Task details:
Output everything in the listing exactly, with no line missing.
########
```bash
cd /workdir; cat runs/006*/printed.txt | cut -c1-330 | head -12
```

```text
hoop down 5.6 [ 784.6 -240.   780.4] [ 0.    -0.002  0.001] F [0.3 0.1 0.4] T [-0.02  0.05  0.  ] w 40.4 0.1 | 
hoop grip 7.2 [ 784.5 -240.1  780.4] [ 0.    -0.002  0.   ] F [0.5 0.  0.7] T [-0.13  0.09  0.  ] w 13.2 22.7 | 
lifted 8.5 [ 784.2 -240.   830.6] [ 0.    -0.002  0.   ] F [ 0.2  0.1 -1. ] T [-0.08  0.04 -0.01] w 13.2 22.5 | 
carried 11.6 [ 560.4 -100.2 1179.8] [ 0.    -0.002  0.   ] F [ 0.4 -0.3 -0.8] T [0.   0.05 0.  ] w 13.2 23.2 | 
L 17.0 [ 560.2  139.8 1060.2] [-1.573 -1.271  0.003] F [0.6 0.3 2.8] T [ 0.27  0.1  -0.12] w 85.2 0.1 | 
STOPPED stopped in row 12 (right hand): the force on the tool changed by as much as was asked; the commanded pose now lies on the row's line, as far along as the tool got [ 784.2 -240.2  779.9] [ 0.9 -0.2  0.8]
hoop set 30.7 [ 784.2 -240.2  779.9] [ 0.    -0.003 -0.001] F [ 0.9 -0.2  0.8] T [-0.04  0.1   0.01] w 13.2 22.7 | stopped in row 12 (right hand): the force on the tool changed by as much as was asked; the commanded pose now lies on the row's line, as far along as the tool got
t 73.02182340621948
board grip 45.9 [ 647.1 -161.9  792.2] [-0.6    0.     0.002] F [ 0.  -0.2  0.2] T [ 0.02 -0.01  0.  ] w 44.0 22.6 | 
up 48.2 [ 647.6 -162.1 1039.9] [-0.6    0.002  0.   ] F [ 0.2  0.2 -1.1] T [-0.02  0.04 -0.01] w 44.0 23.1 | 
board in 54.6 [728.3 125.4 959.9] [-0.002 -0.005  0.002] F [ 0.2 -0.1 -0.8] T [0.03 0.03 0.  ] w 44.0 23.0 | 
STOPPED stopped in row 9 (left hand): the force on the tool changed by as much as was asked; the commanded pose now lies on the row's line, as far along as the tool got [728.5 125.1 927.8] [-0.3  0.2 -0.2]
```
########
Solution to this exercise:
```bash
cd /workdir; cat runs/006*/printed.txt | cut -c1-330 | head -12
```

```text
hoop down 5.6 [ 784.6 -240.   780.4] [ 0.    -0.002  0.001] F [0.3 0.1 0.4] T [-0.02  0.05  0.  ] w 40.4 0.1 | 
hoop grip 7.2 [ 784.5 -240.1  780.4] [ 0.    -0.002  0.   ] F [0.5 0.  0.7] T [-0.13  0.09  0.  ] w 13.2 22.7 | 
lifted 8.5 [ 784.2 -240.   830.6] [ 0.    -0.002  0.   ] F [ 0.2  0.1 -1. ] T [-0.08  0.04 -0.01] w 13.2 22.5 | 
carried 11.6 [ 560.4 -100.2 1179.8] [ 0.    -0.002  0.   ] F [ 0.4 -0.3 -0.8] T [0.   0.05 0.  ] w 13.2 23.2 | 
L 17.0 [ 560.2  139.8 1060.2] [-1.573 -1.271  0.003] F [0.6 0.3 2.8] T [ 0.27  0.1  -0.12] w 85.2 0.1 | 
STOPPED stopped in row 12 (right hand): the force on the tool changed by as much as was asked; the commanded pose now lies on the row's line, as far along as the tool got [ 784.2 -240.2  779.9] [ 0.9 -0.2  0.8]
hoop set 30.7 [ 784.2 -240.2  779.9] [ 0.    -0.003 -0.001] F [ 0.9 -0.2  0.8] T [-0.04  0.1   0.01] w 13.2 22.7 | stopped in row 12 (right hand): the force on the tool changed by as much as was asked; the commanded pose now lies on the row's line, as far along as the tool got
t 73.02182340621948
board grip 45.9 [ 647.1 -161.9  792.2] [-0.6    0.     0.002] F [ 0.  -0.2  0.2] T [ 0.02 -0.01  0.  ] w 44.0 22.6 | 
up 48.2 [ 647.6 -162.1 1039.9] [-0.6    0.002  0.   ] F [ 0.2  0.2 -1.1] T [-0.02  0.04 -0.01] w 44.0 23.1 | 
board in 54.6 [728.3 125.4 959.9] [-0.002 -0.005  0.002] F [ 0.2 -0.1 -0.8] T [0.03 0.03 0.  ] w 44.0 23.0 | 
STOPPED stopped in row 9 (left hand): the force on the tool changed by as much as was asked; the commanded pose now lies on the row's line, as far along as the tool got [728.5 125.1 927.8] [-0.3  0.2 -0.2]
```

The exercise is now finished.